I eventually found myself sitting with some of my newfound friends on an overstuffed morel-colored chenille sofa in a comfy library-like room—when suddenly a woman sat down next to me and said hello with a very familiar-sounding British accent. I turned to say hello back and found myself sitting face-to-face with Julie Andrews. As in Julie Freakin’ Andrews. As in Oh My God I’m Sitting On An Overstuffed Morel-Colored Chenille Sofa With Julie Freakin’ Andrews!

Not wanting to come off as one of the drooling, fawning fans she no doubt finds so ubiquitous and so annoying, I made casual small talk with her, slyly managing to work into the conversation the fact that I’d been a professional singer/dancer/actor as well. (I really wanted to talk about how hot Christpher Plummer was in "The Sound of Music" and maybe see if I could get her to confess to having a nose job after seeing how lumpy her nose looked when they sang "Something Good" in silhouetted profile out by that charming little gazebo. But I was a model of restraint.) She seemed suitably impressed by everything I had to say, and she kept making small talk back. And it became increasingly obvious that she liked me. Julie. Andrews. Liked. Me. And the whole time we sat there getting to know each other, my brain kept racing to one thing: I can’t wait to get home and write about this in my blog!

You read that right, dear readers: I was more excited about telling you that I was New Best Friends With Julie Andrews than I was about telling my family or my physically present friends that she and I had spent an evening having a lovely conversation on an overstuffed morel-colored chenille sofa.

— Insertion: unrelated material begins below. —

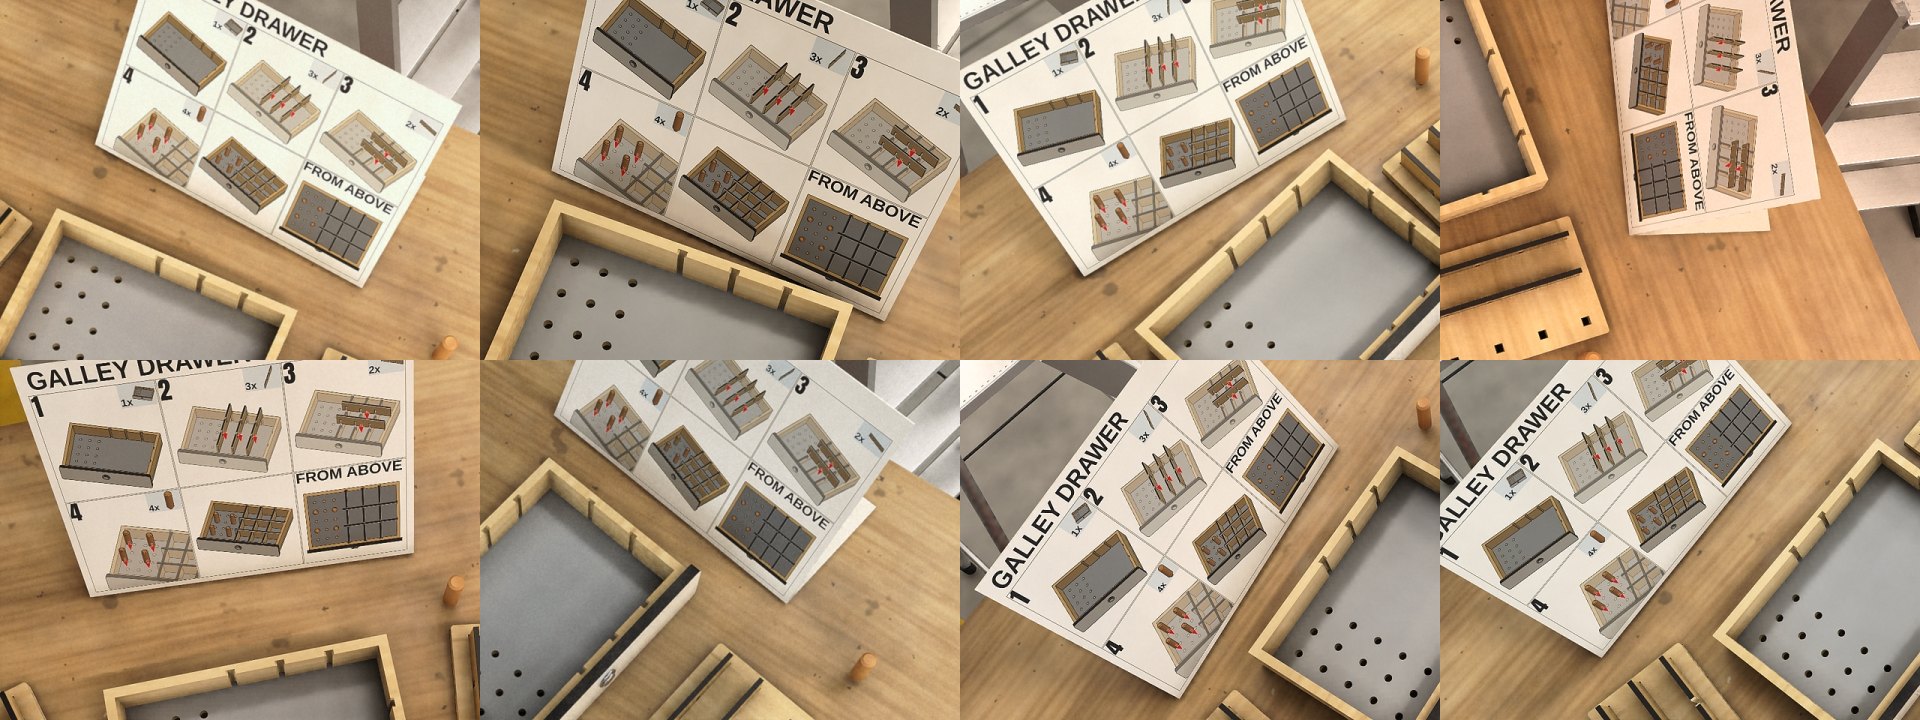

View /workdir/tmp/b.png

Our friendly reverie was suddenly interrupted by a piercing alarm—and my first thought was that not only were we New Best Friends, but I was about to become The Hero Who Saved Julie Andrews From A Chicago Highrise Fire.

But nobody seemed to hear the alarm but me. And actually, instead of freaking out and running around screaming, everyone at the party started fading to a misty gray.

And suddenly, wave after wave of reality started washing over me:

1) I had not, in fact, been chatting with Julie Andrews on an overstuffed morel-colored chenille sofa at a party in a swanky highrise in Lincoln Park.

2) I don’t, in fact, have any friends who live in swanky Lincoln Park highrises who invite me to parties and who run in the same social circles as Julie Andrews. (This wave of reality hurt the most.)

3) I am 47 kinds of gay for dreaming that I’d become New Best Friends with Julie Andrews—and another 23 kinds of gay for being so freakin’ excited about it.

4) I had just had my first dream about blogging.

5) I really hate the sound of my alarm.